When you collect Americana, you can’t help but end up with music — and books on music. In the case of Wade Hall, who focused his collecting on the South, that means a lot of country and western, jazz, blues, and rock ‘n’ roll.
You’re just as likely to find Loretta Lynn as Billie Holiday, both of whom featured in popular biopics in the ’70s and ’80s.
- Holiday, Billie, and William Duffy. Lady Sings the Blues. New York: Lancer, 1972. Call Number: Wade Hall ML420.H58 A3 1972ax
- Lynn, Loretta, and George Vecsey. Coal Miner’s Daughter. New York: Warner, 1980. Call Number: Wade Hall ML420.L947 A3 1980x
Looking for companion pieces? Try Ella Fitzgerald and Billie Holiday at Newport, from the Wade Hall Sound Recording collection, LP 9652; or Coal Miner’s Daughter, from the Wade Hall Sound Recording collection, LP 12626.
Musical biographies and autobiographies abound, like these on Mahalia Jackson, one by Jackson herself and another by someone else, written after her death.
- Jackson, Mahalia, and Evan McLeod Wylie. Movin’ on Up. New York: Avon, 1969. Call Number: Wade Hall ML420.J17 A3 1969x
- Goreau, Laurraine. Just Mahalia, Baby. Waco, TX: Word Books, 1975. Call Number: Wade Hall ML420.J17 G67
For a bit of Jackson’s music, try Mahalia! Sings the Gospel Right out of the Church, from the Wade Hall Sound Recordings collection, LP 120.
Early Jazz Greats, though mixed in with the books, is actually a set of trading cards. Each features an artist’s rendering and a short biography. (Call Number: Wade Hall ML87 .E37 1982x)
Louis Armstrong is featured in New Orleans to New York, a jazz album from the Wade Hall Sound Recordings collection, LP 12471.
Feel Like Going Home provides portraits, literal and figurative, of blues and rock ‘n’ roll pioneers. (Call Number: Wade Hall ML385.G95 1981)
For a blues record, give The Bessie Smith Story a try (Wade Hall Sound Recordings, LP 11894.)
Do you need a guide to what was hot in country music, circa 1993? (Country: The Essential CD Guide, Call Number: Wade Hall ML102.C7 H38 1993)
The Wade Hall Sound Recordings collection has CD’s, too, including Garth Brooks’s Double Live (CD 98) and Reba McEntire’s Rumor Has It (CD 64).
How about a pictorial history of the Mother Church of Country Music, up through the early 1960s? (Official WSM Grand Ole Opry History-Picture Book, Call Number: Wade Hall ML385.O4x v.2 no.2 1961)
All joking aside, the dated nature of some of these items is exactly why they’re good to collect: they capture a period in time that is receding from us, showcasing important figures that otherwise might disappear from the historical record.
They’re also just interesting, period.
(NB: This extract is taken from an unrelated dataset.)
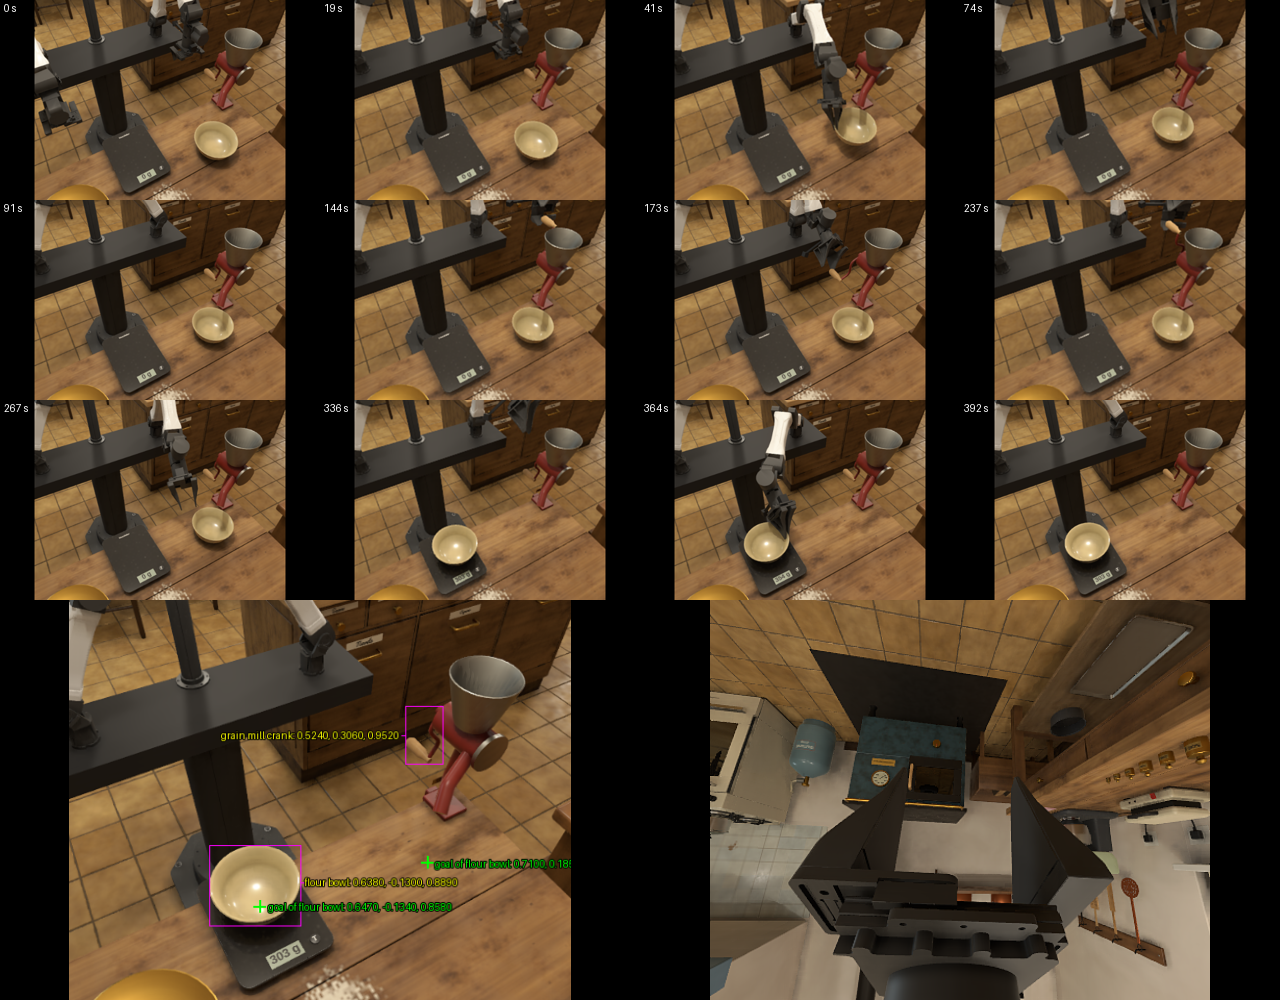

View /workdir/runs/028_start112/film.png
Honky-Tonk Heroes (Call Number: Wade Hall ML87 .R8 1975) presents portraits of major country stars in the 1970s. For example, it captures this moment with married superstars Tammy Wynette and George Jones — who were likely divorced by the time the book was published.
The book covers a range of “honky tonk” stars, from Outlaws like Waylon Jennings to oddball Buck Owens, pioneer of the Bakersfield sound, to the inimitable Dolly Parton.
The book was named for an album by Loretta Lynn and frequent duet partner Conway Twitty. You can find their Honky Tonk Heroes in the Wade Hall Sound Recordings collection, LP 9647. If you prefer, look up George and Tammy’s duet album We Go Together, LP 12927.